MIKE MOSS SAYS:       Mike,    You're noticing two effects that combine to push the occurrence of "twelve hours of daylight" to a few days before the Vernal Equinox and likewise a few days after the Autumnal Equinox.

The first reason is how we define sunrise and sunset. On a smooth earth with no atmosphere, we would see the center of the sun's disk cross the eastern horizon heading up in the morning, and then on the way down across the western horizon in the evening very close to twelve hours later. However, in the U.S., and most other countries, we define the time of sunrise and sunset not by means of the center of the sun's disk, but by the time that the upper limb (top edge) of the sun crosses the horizon instead. Therefore, on the equinox, there will be a couple of minutes more than twelve hours of "daylight" associated with the time it takes one-half the sun's disk to cross the horizon.

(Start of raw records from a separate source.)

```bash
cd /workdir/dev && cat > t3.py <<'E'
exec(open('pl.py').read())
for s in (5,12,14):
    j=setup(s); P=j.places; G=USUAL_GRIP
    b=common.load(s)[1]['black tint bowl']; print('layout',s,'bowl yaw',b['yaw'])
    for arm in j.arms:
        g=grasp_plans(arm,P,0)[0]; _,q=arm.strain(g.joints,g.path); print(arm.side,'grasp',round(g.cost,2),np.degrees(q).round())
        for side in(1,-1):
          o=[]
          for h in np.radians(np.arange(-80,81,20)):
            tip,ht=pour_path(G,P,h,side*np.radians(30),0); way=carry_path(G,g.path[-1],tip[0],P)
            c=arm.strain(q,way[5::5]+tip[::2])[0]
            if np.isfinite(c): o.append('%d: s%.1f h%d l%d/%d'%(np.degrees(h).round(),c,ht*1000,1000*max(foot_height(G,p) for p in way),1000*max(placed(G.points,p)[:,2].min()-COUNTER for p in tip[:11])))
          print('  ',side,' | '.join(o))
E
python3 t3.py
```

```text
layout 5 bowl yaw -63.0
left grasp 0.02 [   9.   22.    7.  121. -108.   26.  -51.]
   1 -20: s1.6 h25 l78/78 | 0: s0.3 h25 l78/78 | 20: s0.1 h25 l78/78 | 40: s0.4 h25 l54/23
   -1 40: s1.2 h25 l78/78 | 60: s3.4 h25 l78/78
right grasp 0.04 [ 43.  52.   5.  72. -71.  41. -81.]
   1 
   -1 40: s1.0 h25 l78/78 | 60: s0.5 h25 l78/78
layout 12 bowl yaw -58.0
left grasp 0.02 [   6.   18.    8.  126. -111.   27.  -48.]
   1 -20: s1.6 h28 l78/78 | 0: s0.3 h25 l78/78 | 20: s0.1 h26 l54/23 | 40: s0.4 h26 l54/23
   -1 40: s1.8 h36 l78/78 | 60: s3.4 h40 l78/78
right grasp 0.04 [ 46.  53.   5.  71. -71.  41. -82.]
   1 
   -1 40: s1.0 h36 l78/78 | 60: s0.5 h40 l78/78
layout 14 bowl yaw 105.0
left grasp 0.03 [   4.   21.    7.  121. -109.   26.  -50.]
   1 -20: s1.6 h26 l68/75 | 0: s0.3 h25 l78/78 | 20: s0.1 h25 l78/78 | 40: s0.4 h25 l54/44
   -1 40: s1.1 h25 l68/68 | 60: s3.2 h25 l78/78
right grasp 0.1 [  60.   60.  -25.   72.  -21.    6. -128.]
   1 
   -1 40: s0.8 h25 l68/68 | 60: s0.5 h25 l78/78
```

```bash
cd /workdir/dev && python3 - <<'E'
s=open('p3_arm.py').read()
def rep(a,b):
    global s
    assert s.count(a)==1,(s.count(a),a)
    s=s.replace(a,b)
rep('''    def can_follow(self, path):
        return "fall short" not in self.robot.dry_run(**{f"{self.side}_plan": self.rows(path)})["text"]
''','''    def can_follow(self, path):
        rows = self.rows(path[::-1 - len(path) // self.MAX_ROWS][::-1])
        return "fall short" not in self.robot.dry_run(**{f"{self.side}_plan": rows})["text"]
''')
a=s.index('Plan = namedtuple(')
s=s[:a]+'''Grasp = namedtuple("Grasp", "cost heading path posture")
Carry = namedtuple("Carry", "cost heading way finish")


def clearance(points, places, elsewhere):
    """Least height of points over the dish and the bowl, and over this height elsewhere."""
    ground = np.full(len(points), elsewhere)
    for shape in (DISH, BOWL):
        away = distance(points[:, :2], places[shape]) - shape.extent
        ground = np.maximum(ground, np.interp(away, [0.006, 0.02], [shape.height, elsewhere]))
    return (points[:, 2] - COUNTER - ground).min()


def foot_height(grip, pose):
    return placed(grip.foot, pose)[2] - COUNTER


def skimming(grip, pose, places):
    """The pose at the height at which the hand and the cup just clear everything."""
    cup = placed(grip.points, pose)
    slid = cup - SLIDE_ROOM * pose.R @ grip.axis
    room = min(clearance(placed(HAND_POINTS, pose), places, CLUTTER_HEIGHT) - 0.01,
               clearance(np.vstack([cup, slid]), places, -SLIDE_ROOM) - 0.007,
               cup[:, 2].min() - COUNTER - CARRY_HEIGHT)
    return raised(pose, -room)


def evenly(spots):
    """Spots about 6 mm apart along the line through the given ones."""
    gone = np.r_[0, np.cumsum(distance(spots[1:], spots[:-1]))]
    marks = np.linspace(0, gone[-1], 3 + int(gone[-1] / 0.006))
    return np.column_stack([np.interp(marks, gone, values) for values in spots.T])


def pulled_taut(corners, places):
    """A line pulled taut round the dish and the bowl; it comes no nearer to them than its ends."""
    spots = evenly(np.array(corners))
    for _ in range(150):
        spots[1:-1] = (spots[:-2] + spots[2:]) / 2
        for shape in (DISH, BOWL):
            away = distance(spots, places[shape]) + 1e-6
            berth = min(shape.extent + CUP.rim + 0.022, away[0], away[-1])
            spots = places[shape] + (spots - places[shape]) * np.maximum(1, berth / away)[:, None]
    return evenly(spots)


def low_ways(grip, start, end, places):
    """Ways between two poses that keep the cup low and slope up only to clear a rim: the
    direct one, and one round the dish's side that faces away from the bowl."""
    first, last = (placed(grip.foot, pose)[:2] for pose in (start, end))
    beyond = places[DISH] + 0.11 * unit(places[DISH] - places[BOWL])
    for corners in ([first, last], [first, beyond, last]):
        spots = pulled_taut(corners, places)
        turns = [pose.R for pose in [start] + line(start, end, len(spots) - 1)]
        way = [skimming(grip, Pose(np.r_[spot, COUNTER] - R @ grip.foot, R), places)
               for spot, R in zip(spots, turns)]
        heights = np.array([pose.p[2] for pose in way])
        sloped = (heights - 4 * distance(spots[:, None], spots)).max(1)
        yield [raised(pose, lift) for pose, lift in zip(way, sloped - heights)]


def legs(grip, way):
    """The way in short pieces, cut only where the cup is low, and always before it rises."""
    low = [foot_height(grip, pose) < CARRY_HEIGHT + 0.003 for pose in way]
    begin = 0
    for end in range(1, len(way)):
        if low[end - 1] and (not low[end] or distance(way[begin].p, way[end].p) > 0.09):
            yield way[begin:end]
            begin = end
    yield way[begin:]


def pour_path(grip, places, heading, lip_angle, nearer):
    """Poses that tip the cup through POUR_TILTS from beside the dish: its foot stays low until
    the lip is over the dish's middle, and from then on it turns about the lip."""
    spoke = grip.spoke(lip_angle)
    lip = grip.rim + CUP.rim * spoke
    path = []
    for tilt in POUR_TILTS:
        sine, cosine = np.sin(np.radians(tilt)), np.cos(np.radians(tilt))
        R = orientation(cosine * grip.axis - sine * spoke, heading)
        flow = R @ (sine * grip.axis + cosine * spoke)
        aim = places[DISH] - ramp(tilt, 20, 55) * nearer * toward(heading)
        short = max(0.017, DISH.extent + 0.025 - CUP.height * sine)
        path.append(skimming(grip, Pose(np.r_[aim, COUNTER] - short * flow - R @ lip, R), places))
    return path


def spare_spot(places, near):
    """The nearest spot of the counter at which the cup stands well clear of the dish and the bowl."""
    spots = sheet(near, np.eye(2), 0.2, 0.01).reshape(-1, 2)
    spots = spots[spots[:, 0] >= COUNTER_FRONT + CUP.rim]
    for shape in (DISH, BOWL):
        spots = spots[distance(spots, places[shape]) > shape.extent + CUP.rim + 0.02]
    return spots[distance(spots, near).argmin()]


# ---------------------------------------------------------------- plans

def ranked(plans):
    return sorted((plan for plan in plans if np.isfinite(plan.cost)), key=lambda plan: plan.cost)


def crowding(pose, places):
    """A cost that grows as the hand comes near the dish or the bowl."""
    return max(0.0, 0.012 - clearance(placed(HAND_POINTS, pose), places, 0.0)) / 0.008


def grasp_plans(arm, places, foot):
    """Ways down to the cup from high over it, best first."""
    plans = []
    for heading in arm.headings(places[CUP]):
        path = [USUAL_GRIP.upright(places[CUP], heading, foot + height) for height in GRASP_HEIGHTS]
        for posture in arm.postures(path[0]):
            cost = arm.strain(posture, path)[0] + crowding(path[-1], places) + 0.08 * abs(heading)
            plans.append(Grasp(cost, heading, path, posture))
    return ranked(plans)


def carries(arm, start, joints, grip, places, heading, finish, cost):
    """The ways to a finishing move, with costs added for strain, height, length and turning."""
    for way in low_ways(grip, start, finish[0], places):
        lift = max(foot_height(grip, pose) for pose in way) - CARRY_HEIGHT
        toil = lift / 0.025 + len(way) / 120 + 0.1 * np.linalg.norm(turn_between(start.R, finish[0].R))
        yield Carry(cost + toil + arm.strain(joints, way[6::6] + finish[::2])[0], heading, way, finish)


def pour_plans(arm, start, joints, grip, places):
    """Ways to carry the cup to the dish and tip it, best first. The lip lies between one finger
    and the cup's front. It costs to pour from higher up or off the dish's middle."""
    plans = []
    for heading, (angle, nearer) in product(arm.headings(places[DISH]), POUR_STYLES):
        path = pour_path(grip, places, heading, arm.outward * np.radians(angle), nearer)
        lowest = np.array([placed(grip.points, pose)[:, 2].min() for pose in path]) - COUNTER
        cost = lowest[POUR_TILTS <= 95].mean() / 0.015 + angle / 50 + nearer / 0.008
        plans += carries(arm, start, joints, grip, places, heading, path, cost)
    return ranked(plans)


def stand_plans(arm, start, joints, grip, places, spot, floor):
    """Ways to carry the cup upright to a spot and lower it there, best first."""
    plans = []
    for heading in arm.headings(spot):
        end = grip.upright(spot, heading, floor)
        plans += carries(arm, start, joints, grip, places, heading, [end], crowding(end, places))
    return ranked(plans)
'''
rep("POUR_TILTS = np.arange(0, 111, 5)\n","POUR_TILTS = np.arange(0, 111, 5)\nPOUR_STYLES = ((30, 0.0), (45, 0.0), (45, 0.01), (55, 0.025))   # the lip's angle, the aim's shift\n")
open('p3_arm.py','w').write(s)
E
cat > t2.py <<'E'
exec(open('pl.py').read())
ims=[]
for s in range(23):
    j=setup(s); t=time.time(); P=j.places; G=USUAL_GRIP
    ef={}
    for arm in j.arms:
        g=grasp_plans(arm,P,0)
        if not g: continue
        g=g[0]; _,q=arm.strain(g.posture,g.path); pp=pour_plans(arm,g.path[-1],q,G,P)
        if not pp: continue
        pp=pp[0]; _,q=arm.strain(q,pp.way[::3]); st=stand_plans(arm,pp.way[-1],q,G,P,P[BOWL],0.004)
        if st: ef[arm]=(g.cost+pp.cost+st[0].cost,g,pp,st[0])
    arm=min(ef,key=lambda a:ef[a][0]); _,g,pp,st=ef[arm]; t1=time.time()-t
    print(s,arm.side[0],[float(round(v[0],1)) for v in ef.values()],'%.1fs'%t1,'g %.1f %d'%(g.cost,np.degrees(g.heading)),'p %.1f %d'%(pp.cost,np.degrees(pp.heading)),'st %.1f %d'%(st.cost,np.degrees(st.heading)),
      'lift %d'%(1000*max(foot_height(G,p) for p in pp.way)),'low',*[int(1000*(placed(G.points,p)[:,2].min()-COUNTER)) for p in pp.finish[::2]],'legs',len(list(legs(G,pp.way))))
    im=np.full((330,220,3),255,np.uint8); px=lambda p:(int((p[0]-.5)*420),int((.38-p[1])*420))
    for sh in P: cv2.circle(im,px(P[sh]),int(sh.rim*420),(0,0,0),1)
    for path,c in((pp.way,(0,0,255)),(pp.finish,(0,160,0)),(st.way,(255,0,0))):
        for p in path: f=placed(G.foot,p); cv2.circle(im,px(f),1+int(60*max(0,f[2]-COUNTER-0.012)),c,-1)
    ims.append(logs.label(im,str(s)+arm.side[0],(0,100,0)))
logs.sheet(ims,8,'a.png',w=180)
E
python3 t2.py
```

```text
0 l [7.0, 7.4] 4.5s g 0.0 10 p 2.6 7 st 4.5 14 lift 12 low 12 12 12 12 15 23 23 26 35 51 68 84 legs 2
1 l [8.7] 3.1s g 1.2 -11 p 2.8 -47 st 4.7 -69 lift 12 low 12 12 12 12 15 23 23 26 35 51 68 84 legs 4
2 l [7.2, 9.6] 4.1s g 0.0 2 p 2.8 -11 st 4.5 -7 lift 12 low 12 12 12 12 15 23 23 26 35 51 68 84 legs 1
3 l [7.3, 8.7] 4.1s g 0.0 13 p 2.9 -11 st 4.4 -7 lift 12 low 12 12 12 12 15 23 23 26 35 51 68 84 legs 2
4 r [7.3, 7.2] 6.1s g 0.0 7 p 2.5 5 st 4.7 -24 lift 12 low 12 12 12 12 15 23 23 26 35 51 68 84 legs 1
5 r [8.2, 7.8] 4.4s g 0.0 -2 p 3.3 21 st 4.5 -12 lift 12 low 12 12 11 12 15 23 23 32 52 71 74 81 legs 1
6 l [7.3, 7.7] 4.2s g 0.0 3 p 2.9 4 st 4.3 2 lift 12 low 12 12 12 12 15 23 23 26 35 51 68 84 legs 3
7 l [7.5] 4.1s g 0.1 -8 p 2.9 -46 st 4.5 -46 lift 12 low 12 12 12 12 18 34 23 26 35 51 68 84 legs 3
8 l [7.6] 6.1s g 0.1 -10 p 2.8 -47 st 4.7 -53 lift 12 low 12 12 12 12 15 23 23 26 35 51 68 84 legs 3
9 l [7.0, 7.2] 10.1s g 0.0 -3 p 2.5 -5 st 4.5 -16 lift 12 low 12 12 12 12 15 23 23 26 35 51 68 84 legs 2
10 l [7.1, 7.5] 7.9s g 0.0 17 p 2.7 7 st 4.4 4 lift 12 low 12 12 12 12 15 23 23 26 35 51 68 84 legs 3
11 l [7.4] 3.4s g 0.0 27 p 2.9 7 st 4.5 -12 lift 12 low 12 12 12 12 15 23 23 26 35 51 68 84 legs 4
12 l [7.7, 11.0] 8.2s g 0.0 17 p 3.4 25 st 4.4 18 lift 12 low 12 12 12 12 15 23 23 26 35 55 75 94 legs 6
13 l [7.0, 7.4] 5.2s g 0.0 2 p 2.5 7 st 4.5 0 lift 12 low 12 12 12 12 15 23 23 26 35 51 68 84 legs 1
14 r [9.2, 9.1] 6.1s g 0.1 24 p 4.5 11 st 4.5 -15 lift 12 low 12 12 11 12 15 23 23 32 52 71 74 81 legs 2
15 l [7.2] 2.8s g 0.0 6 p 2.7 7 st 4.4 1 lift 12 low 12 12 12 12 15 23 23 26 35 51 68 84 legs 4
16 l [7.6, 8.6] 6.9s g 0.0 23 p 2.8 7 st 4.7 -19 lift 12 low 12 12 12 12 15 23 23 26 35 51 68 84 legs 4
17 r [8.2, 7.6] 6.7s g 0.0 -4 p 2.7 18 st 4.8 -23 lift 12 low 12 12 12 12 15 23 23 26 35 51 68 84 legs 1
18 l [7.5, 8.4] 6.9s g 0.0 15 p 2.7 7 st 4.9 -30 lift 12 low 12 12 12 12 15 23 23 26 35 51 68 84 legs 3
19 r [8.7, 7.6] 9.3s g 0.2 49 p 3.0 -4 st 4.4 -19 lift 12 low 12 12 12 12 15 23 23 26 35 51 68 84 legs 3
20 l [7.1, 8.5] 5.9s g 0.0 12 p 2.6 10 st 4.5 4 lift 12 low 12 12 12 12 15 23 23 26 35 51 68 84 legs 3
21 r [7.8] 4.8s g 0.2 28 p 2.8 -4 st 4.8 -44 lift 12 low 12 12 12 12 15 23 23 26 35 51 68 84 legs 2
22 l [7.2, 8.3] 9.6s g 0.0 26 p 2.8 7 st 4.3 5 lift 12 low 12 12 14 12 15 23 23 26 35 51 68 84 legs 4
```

The other, larger effect is that of atmospheric refraction. Around sunrise and sunset, the rays of sunlight reaching a given location are following a path that crosses horizontally through the atmosphere, almost parallel to the ground. Since atmospheric density decreases rather rapidly with height, the rays of light are refracted, or bent, toward the layers of greater density, resulting in a downward curvature of the light rays that are reaching us as observers. Since the rays arriving at our location are bending downward, and we perceive objects to be located in the direction from which their light waves arrive, the sun appears higher in the sky than it really is, and in fact we see it rise above the horizon when it is actually still two or three minutes away from doing so. In effect we are able to "see around the corner," or over the hill if you like, because of the curving light rays. This refractive effect adds to the sunrise/sunset definition effect to make the "twelve hour day" occur even farther before the spring equinox (and vice versa in the fall when days are growing shorter).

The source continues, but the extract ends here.